God jump starts the church and individuals but then expects us to live Christian lives. We are not meant to live for revival. We are not meant to depend on revival. Pray for revival, long for revival, but do not live for revival. Revival is not the goal for us. Our goal is to love God and enjoy him forever. Revival is simply a tool God uses to that end.

I want you this morning to be encouraged that God watches over you. If you are experiencing a resurgence in your faith, rejoice in the work of the Holy Spirit in you. But if you seem to be plodding on, do not be discouraged. The Holy Spirit is still at work in you and this may be a time of more significant work being done in you than you realize.

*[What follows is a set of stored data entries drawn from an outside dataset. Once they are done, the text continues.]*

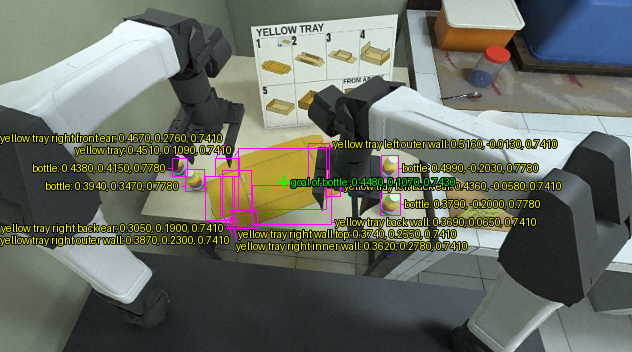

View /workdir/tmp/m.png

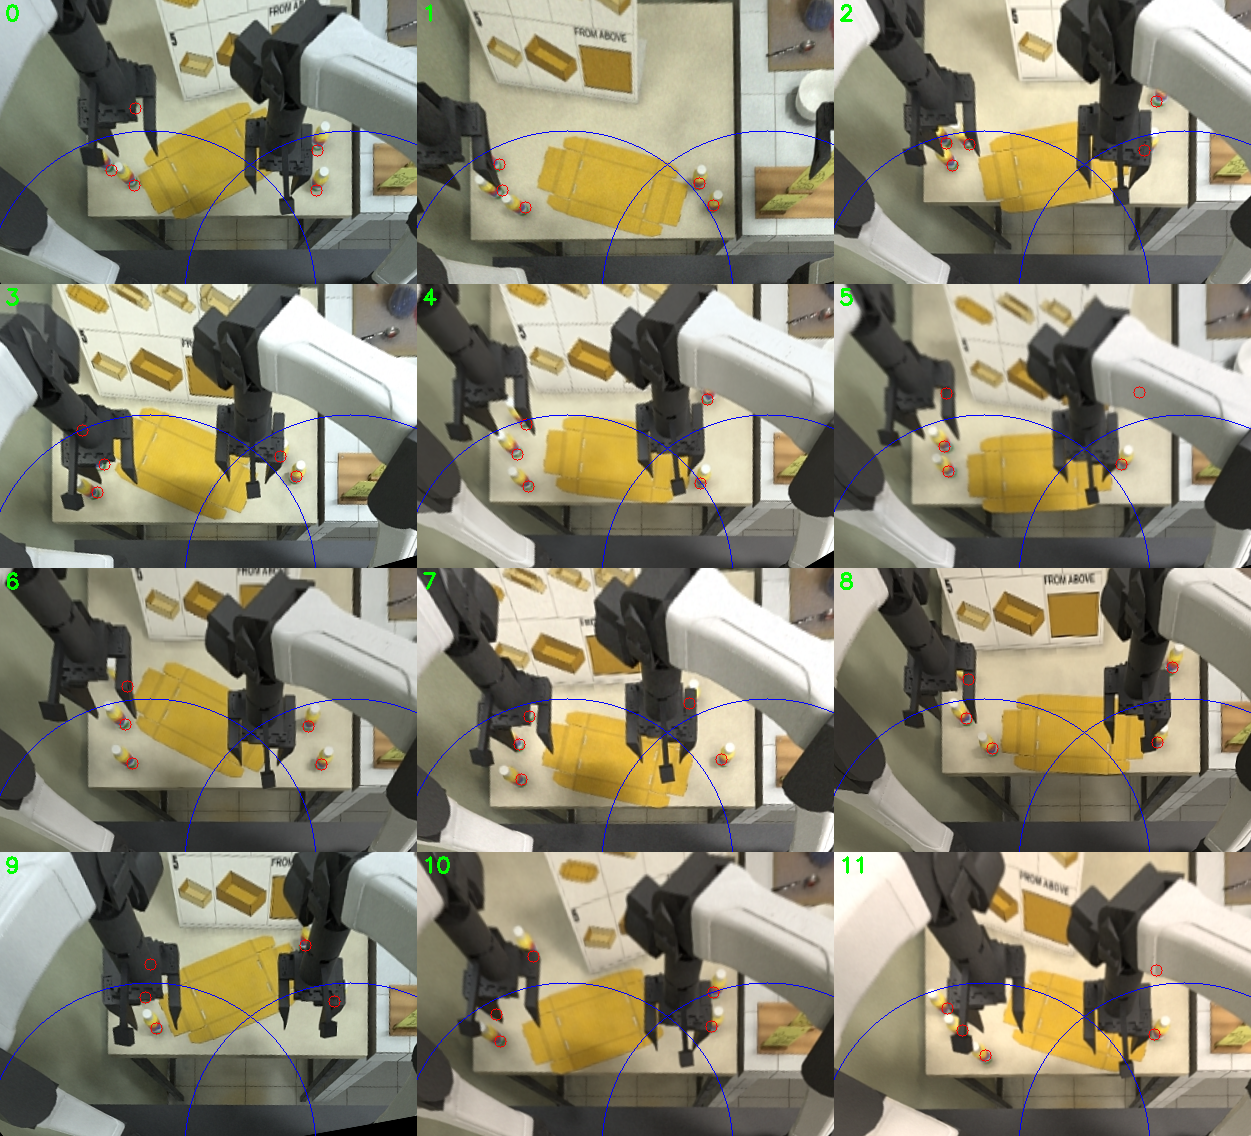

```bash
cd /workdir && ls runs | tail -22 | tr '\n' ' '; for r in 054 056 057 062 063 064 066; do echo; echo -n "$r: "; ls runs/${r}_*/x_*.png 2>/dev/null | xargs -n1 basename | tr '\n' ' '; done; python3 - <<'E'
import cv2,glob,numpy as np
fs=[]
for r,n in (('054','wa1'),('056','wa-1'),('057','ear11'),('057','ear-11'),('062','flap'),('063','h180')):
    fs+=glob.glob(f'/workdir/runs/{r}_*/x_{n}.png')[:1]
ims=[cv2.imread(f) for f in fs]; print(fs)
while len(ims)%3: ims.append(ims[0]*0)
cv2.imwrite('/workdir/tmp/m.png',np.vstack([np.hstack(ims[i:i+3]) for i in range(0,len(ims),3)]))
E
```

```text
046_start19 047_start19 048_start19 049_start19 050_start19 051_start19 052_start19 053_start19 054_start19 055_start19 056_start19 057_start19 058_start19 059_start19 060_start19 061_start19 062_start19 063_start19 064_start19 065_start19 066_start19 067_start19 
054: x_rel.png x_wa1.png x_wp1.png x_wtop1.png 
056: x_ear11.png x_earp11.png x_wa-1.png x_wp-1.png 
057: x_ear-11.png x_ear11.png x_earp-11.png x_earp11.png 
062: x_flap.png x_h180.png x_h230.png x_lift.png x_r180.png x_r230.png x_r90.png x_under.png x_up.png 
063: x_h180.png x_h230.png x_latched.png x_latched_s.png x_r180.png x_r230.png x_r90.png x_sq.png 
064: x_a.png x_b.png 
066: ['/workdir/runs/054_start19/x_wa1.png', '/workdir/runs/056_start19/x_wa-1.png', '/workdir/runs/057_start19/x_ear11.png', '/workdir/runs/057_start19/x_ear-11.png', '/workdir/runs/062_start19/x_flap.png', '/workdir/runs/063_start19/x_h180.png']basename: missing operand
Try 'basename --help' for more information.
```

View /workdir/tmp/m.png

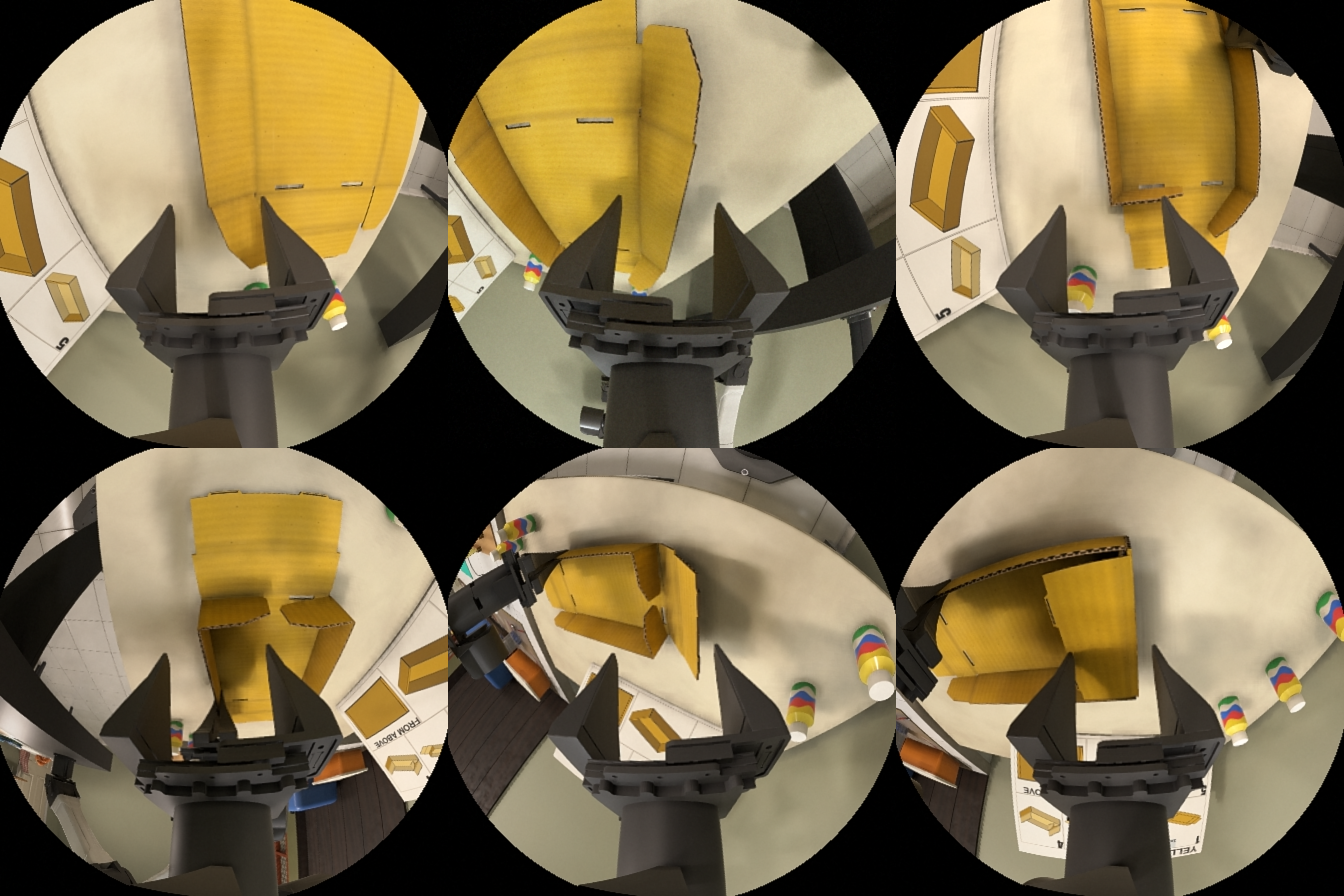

Does the church need revival? If I were God, I would have brought revival to the church in Morocco a long time ago. I would bring revival to Europe and the US. I would bring revival in every corner of this globe. But fortunately for all of us, I am not God and I do not know his game plan.

What I do know is that he loves us. God loves his church and he will build his church, jump starting it when needed.

I thank God for Pentecost and getting the church going. I thank God that over the years he has constantly been at work to build his church. I thank God that 34 years ago he led me to himself and that over the last 34 years he has patiently been at work in me.

I believe we will see revival in Morocco. I believe God brought me to this country to have the joy of being present when he revives the church in this land. And I am committed to work in my Christian life to grow in my faith so that I will be ready when suddenly revival comes.

Pray for the Holy Spirit to be poured out but persevere in your Christian life and be ready for what God will bring.